Consumers Union, the policy and advocacy arm of Consumer Reports, launched a campaign Wednesday asking the largest telephone companies to offer customers free tools to block robocalls. 

Consumers Union has long pushed phone carriers to take action against robocalls. But now the organization is specifically appealing to Verizon, Century Link and AT&T to offer customers the choice to use call-blocking technologies to stop robocalls.   "Americans are sick and tired of robocallers that invade their homes and try to rip them off with predatory scams," said Christina Tetreault, staff attorney for Consumers Union. "It’s time for phone companies to stop dragging their feet and empower consumers to put an end to unwanted robocalls."
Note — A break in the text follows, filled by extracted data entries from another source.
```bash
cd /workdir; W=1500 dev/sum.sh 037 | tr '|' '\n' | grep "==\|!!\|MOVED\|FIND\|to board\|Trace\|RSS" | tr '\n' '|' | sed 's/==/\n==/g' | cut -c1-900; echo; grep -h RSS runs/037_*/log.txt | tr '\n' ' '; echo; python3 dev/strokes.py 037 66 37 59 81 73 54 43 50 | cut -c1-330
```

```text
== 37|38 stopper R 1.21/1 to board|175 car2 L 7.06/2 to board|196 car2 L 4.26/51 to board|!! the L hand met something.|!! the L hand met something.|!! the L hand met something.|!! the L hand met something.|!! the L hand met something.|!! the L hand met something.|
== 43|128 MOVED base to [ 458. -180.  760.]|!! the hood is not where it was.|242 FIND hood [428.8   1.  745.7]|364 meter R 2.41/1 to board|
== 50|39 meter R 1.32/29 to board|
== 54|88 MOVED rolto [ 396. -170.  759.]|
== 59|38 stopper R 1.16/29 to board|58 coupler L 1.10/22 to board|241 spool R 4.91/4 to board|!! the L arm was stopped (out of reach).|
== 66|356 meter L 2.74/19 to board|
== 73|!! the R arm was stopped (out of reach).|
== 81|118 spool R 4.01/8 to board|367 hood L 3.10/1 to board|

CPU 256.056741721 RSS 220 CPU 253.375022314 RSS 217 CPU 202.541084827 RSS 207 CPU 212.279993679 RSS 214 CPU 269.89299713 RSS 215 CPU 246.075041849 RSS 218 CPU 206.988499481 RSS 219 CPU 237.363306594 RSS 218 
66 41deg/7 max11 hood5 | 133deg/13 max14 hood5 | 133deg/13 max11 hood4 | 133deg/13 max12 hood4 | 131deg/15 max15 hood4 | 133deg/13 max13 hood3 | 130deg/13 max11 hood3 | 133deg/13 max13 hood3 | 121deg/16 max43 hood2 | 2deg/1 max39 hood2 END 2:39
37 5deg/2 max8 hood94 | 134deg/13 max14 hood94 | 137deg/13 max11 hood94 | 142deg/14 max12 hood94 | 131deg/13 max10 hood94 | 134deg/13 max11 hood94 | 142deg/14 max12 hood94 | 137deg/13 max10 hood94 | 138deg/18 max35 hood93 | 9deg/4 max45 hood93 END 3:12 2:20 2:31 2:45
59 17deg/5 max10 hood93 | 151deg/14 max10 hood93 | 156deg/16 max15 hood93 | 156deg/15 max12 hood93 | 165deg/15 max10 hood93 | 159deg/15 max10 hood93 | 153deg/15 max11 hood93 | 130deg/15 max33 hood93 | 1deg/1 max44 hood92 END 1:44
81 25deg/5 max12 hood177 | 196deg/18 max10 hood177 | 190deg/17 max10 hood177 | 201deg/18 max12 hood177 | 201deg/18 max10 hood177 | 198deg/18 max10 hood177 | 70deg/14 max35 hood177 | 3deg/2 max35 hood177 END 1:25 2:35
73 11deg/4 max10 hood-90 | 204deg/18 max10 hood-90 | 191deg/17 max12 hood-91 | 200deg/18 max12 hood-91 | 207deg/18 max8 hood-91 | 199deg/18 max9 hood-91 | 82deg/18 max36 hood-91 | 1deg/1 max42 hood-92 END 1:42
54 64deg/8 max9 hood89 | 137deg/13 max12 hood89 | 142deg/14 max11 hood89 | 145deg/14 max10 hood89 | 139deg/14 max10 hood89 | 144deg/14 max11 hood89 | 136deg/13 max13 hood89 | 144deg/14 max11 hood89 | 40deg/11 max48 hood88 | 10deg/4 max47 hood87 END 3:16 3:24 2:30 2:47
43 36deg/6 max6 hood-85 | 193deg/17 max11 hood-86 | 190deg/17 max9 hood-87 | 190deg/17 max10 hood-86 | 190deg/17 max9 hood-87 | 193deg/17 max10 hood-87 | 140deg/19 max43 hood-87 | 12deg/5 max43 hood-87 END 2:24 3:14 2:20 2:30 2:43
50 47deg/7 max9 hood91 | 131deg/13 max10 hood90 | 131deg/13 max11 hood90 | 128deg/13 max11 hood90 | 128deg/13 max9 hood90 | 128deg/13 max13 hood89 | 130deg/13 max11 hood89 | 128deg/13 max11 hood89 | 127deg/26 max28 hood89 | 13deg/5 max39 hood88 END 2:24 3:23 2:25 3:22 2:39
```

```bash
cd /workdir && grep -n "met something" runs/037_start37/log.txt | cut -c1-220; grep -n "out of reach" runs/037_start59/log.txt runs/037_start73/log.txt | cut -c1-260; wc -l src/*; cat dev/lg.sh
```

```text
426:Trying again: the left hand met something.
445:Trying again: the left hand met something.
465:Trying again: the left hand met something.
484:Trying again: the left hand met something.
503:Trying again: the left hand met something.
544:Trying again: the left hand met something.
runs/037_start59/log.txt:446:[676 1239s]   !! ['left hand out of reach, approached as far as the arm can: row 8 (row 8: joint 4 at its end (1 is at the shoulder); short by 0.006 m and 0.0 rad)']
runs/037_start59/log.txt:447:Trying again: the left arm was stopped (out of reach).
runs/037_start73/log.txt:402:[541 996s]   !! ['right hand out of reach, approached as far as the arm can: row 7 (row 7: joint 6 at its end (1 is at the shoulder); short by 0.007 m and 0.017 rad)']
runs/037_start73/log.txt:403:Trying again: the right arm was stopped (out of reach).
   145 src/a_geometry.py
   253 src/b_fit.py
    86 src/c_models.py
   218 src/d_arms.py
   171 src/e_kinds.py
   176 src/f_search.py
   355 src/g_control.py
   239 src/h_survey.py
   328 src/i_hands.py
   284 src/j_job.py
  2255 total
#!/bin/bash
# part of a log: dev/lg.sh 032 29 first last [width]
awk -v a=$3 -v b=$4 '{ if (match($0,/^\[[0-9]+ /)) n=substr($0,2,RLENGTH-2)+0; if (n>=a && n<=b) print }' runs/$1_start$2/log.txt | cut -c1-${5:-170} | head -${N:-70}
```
Robocalls are pre-recorded or live phone calls made using a computerized auto-dialer. While the debt collection industry will closely watch how the campaign plays out, the push is to block illegal robocalling
Technology is available to stop robocalls before they reach a consumer’s landline, but few people have access to the tools because the phone companies have resisted making them widely available.  Some of these technologies work by intercepting telemarketing calls and providing consumers with the choice to send callers to voicemail, answer or block a call, hang up or identify certain callers or categories of callers to be blocked in the future. Other technologies use a “whitelist” to develop a trusted list of numbers that go through and ask other callers to say their names before the consumer’s phone rings.  Consumers in countries where these technologies are available have reported a significant drop in unwanted calls.Unlike the legitimate debt collection industry, many scammers use robocalling to reach a large number of unsuspecting people. Last year, the Federal Trade Commission received 3 million complaints from the public about unwanted robocalls, many from scammers or illegitimate companies that flagrantly violate the law. Telephone scammers often target the elderly and other vulnerable consumers, resulting in an estimated $350 million in financial losses in 2011, according to the FTC. Americans have registered more than 217 million phone numbers on the FTC's "Do Not Call” list.
Fraudulent schemes have include the "IRS scam," such as a recent report in North Carolina in which the caller claims to be from the Internal Revenue Service and demands money for unpaid taxes. The IRS reports that about 1,100 consumers have fallen victim to this crime, losing some $5 million.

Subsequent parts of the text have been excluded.